It runs good at idle and upto 2000rpm and temp shows 160 on dial and just below centre on original guage.

When above 2000 to 3000rpm then temp goes up to 190 and between centre to High on the gauge.

The car has alu radiator with two electric fans and funnel, fans come on as soon as ignition is on.

I have tried to 3300rpm and temp goes above 190, so I stopped.

Any advice on what to look for and check, the car came as it is and I have just started using it.

 
195 is optimum temperture. 220 is not overheating.
 
Check your lower rad hose to see if its collapsing when the rpm is increased impeding flow? Something fast to check with a buddy. Also check if its got a spring initmor not while your at it.

I'd also address why the fans come on at ignition and stay on. They should thermostatically controlled to come on at a certain temp or manual controlled with a switch. If they are on all the time and the car is reaching 160 operating temp at idle the your stat is working ok.

Good luck! That's a nice rad and fan set up. Wonder if the prev owner had the same issue and threw that monster at the problem hoping it would cure it via shotgun method. You'll get it sorted. Seems to be a flow related issue to me.

Good luck!
 
Check the lower radiator hose to see if you can crush it with your hand. It is supposed to have a spring in it to prevent collapse under suction pressure. If the hose collapses, it will starve the water pump and drive up temperatures.
 
Wow Beatnik, great minds think alike! Though you beat me to the punch.

Cad boy, with such a beautiful engine bay, get rid of that corrugated upper radiator hose! Buy a nice molded hose and use original factory style clamps for a nicer appearance.
 
160 is running cold. 190 is normal.

The only problem you have is that someone convinced you, falsely, that 190 - 200 is hot.
 
Thanks guys you are experts in your Mopars.

I will check the bottom hose and I sort of knew 160 was cold and 190 was normal (as I had googled it) but it is the way it goes up quickly between 160 and 190+ when revs goes above 2000.

I hope there was no issue before I bought the car as the engine was done last year (so I was told) and it looks good.
 
I will check the bottom hose and I sort of knew 160 was cold and 190 was normal (as I had googled it) but it is the way it goes up quickly between 160 and 190+ when revs goes above 2000.


Check the bottom hose by manually operating the throttle on the carb while watching the bottom hose.. When you rev it quickly see if the bottom hose appears to be collapsing.

IF you find this to be the problem you can make a spring for the hose with a wire coat hanger. Simply coil it around a round object that is close to or a tad smaller than the ID of the hose. Stretch it to fit and put it in the hose and reassemble.
 
As an added thought. 160 is not "cold" .....it may have a 160 stat in it which yes is the lower end of temperature. I run 180 stats typically but 195 is quite normal too. The 160's are not my fav but that's because of thermal efficiency etc which is a whole other subject.....
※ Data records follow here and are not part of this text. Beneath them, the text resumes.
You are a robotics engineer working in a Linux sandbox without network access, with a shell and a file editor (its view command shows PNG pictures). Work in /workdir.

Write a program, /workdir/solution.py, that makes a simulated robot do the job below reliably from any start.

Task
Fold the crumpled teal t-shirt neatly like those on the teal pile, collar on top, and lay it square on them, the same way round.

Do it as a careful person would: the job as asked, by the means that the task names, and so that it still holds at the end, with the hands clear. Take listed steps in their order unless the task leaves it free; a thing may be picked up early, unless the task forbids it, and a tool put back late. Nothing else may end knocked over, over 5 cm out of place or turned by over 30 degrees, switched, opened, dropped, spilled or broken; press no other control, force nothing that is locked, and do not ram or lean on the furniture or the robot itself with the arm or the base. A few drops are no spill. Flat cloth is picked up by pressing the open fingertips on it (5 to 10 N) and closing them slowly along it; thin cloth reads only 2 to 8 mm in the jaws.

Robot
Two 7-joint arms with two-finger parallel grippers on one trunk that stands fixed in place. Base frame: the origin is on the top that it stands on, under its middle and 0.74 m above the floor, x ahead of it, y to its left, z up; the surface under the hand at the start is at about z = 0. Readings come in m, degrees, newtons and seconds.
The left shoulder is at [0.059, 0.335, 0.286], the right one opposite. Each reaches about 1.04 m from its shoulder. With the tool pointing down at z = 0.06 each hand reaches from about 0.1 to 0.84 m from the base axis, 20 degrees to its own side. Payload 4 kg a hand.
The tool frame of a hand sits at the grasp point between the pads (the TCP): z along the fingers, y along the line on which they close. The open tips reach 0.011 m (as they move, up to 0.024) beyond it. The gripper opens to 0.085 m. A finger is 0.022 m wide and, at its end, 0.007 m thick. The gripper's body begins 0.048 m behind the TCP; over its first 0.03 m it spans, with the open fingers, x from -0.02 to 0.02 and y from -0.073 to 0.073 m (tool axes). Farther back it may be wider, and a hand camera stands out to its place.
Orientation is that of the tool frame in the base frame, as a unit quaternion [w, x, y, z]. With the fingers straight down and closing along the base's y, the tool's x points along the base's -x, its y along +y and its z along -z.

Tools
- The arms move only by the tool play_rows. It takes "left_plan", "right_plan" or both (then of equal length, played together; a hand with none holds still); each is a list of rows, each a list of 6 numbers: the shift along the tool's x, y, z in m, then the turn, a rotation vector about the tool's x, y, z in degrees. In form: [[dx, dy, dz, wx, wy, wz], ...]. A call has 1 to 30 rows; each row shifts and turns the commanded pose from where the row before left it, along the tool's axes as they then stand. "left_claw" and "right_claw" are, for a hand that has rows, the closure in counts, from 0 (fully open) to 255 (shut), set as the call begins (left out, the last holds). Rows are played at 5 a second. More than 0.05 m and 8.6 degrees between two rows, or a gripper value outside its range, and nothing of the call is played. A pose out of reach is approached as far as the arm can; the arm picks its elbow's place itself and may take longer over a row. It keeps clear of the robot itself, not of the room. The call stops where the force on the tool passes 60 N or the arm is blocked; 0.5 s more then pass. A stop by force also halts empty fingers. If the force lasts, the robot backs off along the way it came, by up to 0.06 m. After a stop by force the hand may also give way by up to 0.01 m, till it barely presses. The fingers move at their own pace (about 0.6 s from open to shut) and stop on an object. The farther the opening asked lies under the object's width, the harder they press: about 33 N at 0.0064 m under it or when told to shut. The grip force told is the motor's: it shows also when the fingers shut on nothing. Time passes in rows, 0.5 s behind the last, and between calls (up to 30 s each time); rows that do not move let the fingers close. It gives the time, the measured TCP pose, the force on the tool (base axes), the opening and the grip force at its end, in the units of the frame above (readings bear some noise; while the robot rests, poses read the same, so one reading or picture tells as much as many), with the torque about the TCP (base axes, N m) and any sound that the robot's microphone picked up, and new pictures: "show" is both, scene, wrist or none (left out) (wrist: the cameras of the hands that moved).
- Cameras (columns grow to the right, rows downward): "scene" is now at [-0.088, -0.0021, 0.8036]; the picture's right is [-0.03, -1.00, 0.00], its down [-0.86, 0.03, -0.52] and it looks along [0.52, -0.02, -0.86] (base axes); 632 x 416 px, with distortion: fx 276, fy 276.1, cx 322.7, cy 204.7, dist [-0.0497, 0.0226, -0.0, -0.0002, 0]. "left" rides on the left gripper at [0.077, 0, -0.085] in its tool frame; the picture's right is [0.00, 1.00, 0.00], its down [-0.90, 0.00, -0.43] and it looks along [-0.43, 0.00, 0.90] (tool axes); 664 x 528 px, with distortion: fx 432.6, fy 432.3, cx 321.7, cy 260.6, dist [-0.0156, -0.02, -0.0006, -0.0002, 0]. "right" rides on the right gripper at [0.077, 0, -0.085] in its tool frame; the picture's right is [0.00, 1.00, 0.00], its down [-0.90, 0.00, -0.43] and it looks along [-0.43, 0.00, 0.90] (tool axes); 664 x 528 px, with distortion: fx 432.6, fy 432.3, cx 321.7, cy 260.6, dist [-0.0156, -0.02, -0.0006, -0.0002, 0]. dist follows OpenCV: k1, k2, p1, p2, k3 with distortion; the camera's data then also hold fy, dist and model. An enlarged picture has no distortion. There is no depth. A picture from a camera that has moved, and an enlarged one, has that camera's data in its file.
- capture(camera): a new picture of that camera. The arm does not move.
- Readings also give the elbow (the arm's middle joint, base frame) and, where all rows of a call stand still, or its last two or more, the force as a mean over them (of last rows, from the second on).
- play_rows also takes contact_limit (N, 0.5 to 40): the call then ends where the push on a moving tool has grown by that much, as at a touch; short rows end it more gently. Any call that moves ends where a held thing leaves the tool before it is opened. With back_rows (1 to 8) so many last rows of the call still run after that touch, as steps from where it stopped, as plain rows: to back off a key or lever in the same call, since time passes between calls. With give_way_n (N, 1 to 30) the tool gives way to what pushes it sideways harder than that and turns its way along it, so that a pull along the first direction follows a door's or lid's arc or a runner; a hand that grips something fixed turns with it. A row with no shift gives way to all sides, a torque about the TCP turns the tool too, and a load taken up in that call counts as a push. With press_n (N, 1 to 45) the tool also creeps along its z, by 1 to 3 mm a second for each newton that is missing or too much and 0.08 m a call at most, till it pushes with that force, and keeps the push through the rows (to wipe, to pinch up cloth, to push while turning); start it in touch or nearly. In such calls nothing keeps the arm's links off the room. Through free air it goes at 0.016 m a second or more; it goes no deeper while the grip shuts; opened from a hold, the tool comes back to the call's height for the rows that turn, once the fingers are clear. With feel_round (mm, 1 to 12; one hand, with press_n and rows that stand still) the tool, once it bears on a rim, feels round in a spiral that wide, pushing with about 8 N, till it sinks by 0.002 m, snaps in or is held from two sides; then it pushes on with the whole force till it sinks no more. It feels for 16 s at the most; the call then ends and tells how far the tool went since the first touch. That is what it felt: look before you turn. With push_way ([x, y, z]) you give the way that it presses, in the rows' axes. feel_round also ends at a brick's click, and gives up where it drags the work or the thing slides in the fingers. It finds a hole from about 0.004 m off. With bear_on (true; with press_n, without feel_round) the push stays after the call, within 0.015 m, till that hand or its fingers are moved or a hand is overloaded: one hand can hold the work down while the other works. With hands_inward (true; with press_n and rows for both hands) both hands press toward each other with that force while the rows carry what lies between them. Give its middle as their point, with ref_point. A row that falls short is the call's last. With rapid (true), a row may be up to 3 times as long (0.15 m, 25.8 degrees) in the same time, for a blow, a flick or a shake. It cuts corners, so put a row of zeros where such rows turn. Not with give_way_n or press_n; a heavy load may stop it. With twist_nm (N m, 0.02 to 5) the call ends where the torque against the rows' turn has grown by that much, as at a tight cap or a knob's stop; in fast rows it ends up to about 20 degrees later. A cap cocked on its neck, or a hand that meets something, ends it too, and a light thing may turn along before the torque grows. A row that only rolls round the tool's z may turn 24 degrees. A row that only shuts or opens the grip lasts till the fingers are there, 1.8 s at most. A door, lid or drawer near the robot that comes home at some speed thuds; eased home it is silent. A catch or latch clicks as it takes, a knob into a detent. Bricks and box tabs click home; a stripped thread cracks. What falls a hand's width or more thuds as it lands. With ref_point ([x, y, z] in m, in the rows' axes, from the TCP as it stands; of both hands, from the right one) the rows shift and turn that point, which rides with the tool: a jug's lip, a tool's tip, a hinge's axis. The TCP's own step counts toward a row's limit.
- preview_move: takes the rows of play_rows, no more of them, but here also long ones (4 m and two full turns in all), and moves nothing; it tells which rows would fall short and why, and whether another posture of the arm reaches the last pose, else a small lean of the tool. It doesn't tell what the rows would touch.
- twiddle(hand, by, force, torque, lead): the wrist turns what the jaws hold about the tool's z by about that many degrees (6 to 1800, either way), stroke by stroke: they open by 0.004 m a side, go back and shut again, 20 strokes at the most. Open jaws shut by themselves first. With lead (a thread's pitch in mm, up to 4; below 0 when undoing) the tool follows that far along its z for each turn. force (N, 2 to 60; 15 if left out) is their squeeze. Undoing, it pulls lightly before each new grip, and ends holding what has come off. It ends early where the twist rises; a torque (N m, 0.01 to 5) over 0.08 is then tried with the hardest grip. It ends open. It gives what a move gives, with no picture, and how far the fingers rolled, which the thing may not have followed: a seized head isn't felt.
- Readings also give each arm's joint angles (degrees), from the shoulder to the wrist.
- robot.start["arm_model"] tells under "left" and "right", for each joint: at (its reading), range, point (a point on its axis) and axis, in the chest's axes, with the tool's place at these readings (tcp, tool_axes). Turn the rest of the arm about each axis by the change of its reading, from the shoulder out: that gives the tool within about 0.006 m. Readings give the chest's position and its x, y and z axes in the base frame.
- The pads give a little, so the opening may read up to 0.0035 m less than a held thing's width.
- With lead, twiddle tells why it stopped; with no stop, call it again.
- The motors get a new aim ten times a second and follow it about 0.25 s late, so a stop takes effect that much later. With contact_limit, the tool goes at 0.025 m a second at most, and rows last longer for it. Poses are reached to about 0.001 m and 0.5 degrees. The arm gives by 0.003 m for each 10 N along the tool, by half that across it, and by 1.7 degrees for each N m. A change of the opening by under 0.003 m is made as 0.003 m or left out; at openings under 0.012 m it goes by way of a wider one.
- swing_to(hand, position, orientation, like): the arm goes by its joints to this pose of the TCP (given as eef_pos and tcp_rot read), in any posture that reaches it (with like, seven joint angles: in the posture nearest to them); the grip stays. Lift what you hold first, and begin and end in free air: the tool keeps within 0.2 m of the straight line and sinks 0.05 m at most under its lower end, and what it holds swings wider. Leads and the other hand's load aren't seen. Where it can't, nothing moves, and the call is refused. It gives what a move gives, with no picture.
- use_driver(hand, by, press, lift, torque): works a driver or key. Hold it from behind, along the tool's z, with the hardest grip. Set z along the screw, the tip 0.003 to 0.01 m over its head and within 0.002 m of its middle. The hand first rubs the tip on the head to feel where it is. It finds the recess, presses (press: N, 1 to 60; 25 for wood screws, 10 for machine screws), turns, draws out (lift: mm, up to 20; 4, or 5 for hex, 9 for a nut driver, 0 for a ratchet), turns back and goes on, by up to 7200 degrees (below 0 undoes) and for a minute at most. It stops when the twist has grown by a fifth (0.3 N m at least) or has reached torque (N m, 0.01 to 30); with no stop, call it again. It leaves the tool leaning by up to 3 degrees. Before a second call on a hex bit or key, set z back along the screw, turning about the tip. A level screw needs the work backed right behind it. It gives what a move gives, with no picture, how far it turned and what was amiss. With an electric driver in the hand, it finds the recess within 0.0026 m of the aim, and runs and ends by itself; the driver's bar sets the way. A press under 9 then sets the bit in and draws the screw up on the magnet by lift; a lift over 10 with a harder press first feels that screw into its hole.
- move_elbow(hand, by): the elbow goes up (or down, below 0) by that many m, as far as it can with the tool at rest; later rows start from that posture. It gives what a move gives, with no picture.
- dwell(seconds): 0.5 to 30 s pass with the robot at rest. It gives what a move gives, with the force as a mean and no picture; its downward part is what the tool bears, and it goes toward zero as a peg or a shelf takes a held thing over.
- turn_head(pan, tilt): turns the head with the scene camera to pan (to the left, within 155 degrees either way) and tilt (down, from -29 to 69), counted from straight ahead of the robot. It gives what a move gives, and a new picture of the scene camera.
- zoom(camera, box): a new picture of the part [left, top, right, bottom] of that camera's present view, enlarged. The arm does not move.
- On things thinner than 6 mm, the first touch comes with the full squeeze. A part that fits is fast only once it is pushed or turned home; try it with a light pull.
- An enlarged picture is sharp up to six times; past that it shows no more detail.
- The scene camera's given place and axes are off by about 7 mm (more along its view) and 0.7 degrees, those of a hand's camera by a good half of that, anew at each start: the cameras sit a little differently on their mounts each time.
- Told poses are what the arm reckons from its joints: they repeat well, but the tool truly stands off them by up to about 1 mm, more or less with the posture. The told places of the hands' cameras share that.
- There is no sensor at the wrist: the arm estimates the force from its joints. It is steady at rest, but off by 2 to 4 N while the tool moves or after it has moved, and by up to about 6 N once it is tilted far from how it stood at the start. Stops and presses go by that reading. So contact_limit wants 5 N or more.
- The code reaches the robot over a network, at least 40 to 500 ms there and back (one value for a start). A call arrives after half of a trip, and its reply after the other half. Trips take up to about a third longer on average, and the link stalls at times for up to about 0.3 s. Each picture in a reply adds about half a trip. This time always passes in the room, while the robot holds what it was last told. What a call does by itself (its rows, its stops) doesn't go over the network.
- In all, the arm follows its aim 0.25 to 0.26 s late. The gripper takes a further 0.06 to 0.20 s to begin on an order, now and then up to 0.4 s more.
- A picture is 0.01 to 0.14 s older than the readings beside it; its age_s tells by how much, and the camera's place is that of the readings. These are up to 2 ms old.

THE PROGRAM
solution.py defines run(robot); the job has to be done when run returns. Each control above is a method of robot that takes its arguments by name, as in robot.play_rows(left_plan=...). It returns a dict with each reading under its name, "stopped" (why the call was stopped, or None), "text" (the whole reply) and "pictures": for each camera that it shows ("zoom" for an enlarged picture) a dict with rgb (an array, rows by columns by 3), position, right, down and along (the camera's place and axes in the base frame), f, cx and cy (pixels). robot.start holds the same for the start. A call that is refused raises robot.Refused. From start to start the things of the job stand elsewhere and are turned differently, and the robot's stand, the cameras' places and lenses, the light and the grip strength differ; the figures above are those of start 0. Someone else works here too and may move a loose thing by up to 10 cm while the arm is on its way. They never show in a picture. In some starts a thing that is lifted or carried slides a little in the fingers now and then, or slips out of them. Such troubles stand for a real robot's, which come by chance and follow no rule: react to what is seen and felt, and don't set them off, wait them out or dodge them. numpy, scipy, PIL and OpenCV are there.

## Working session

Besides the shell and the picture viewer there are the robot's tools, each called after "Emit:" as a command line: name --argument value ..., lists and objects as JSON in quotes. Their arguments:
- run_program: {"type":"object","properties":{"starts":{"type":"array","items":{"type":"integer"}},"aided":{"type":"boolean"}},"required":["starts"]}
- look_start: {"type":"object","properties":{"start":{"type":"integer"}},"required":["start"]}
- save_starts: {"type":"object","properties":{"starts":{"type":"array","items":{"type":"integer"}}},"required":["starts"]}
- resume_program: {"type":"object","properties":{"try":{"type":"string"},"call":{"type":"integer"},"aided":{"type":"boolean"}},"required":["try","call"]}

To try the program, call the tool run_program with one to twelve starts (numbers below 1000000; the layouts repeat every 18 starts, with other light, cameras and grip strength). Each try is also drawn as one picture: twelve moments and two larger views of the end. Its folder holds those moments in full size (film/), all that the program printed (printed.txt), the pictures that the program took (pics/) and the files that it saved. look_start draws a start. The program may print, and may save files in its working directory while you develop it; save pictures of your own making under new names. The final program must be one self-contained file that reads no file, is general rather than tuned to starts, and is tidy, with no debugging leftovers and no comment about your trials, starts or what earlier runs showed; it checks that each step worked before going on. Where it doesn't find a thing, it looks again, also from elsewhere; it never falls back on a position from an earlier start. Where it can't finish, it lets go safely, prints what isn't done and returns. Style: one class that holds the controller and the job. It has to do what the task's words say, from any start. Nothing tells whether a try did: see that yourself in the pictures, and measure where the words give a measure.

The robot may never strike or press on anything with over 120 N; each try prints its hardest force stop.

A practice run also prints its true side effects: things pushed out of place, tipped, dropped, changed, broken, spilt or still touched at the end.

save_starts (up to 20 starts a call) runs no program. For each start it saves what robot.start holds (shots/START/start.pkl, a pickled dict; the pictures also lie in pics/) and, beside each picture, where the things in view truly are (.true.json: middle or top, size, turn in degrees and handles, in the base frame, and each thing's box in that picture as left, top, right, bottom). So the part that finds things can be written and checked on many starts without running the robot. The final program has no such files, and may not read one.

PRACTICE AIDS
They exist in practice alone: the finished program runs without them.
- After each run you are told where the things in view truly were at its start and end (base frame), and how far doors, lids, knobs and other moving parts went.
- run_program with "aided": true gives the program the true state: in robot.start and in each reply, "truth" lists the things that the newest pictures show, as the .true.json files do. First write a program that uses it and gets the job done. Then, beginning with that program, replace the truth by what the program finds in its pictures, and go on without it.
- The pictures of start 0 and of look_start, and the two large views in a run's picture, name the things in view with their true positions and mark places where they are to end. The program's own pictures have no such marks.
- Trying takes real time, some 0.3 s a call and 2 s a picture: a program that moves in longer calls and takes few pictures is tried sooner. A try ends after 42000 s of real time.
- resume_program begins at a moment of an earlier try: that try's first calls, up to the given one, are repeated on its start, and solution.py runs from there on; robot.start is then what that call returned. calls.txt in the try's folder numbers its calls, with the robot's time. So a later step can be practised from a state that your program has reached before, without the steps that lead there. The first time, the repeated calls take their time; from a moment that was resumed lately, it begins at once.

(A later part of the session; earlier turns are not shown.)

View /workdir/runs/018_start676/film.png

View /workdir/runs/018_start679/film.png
But I still say your issue is flow related and I suspect a collapsed lower hose...

Good luck let us know what you find
 
Another thing.....wasn't somebody recently having an overheating problem that was related to those electric fans' giant aluminum "shroud" impeding normal air flow through the radiator? I believe there was.....

IMAG0042_zpsedeb0737.jpg
 
I would ditch those cheap flex hoses and get some better ones, make sure there is a spring inside as well. I wonder if that shroud is hurting the cooling as well, it definitely blocks air passing through it that could help it cool more. What kind of water pump are you running? Maybe upgrade to a higer flow pump, like a Flowkooler.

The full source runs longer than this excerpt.